Many more states are expected to join the intrastate investment crowdfunding movement because it grows the economy from the ground up and creates jobs locally. And North Carolina Congressman Patrick McHenry, the original creator and sponsor of the the Federal JOBS Act, supports state based solutions like the NC JOBS/PACES Act.

In the startup community, which is so important for North Carolina in both the technology and life sciences markets, a report in Entrepreneur Magazine says that crowdfunding is the fastest growing source of funding for startups. In addition, accredited investor crowdfunding sites like AngelList and FundersClub have proven how effective they can be in providing funding for high growth startups

So what else has changed since last year?

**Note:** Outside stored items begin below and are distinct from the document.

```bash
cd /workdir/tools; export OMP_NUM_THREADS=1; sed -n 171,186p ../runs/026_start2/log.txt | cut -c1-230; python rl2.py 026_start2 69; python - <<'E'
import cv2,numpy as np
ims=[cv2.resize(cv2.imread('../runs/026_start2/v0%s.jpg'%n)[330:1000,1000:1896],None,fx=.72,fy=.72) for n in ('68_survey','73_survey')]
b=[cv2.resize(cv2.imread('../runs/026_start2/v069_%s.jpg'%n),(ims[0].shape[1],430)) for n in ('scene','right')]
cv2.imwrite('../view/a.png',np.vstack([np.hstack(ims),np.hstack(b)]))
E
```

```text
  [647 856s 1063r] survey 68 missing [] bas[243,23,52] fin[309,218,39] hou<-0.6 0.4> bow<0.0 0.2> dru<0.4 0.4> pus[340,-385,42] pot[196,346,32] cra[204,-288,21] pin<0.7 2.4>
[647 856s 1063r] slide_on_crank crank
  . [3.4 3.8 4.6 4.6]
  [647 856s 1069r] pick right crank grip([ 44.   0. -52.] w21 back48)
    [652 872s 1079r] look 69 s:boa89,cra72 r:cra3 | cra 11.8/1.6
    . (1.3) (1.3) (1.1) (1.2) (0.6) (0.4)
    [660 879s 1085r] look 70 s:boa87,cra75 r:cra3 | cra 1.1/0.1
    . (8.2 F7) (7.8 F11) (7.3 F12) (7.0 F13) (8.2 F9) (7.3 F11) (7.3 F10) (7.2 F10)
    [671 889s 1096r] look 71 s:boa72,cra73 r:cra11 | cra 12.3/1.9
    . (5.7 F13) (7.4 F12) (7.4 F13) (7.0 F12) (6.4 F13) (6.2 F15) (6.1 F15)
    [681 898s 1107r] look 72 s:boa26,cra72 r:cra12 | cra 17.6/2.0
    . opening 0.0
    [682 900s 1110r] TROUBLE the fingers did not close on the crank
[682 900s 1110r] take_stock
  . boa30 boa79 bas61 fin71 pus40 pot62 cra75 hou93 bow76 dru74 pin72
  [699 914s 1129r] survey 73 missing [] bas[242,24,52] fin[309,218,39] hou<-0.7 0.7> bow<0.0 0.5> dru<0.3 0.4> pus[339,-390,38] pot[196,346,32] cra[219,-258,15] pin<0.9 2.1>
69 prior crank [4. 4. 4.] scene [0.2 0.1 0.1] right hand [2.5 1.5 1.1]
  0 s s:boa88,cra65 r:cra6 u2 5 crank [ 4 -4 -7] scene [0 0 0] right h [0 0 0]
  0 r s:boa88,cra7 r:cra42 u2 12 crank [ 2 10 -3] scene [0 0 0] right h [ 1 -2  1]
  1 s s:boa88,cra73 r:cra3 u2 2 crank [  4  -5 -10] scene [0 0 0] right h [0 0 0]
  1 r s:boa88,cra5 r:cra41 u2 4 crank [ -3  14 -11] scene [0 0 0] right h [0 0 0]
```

Crowdfunding in general, and investment crowdfunding in particular have been growing very rapidly in the US and around the world. The biggest donation and rewards based site Kickstarter just announced that they surpassed $1B in pledges to crowdfunding campaigns hosted on their site.  Entrepreneur Magazine calls the growth of crowdfunding ‘epic’ and says the crowdfunding economy has tripled in 3 years and was over $5.1B in 2013. They also expect crowdfunding to provide a $65B boost to the world wide economy in 2014.

In the United Kingdom, where investment crowdfunding has been legal for over 3 years, the investment site CrowdCube has announced their stats on their 3rd birthday in 2014:
“The platform has raised £19.9 million (around $33 million) for 103 businesses, which Crowdcube anticipates will add 1900 jobs over the next three years. Darren Westlake, the company’s cofounder and CEO also mentioned that the company grew by 562 percent on the year before, and it sees over 100 applications per month. The company has 60,000 registered members.”

And that is just one of the many investment crowdfunding platforms operating in the UK, other parts of Europe, and in Australia and Japan.

Meanwhile, several types of investment crowdfunding have taken off like rockets in 2013 and 2014. One is investment crowdfunding in startups for accredited investors on sites like AngelList, another one is called Peer-to-Peer (P2P) lending, where people get personal loans from the crowd on sites like LendingClub and Prosper, and a third is real estate crowdfunding, where local real estate development projects are funded by the community crowd on sites like Realty Mogul and our own Triangle startup Groundfloor.

Many more market segments are just beginning to use investment crowdfunding as a financing method. And venture capitalists are making major investments in a wide variety of crowdfunding platforms and services around the nation, because they see this as a major growth industry in the financial sector coming down the road.  A report by has more details on these trends.

So what does all this mean to North Carolina?

It means we can benefit from these trends by helping our small businesses and startups to participate. We can make it much easier for them to find funding. And that funding will help them grow and create jobs. The NC PACES Act investment crowdfunding exemption will be an important part of making it happen.

We ask you to support the NC JOBS/PACES Act when it comes up in the new session in 2015.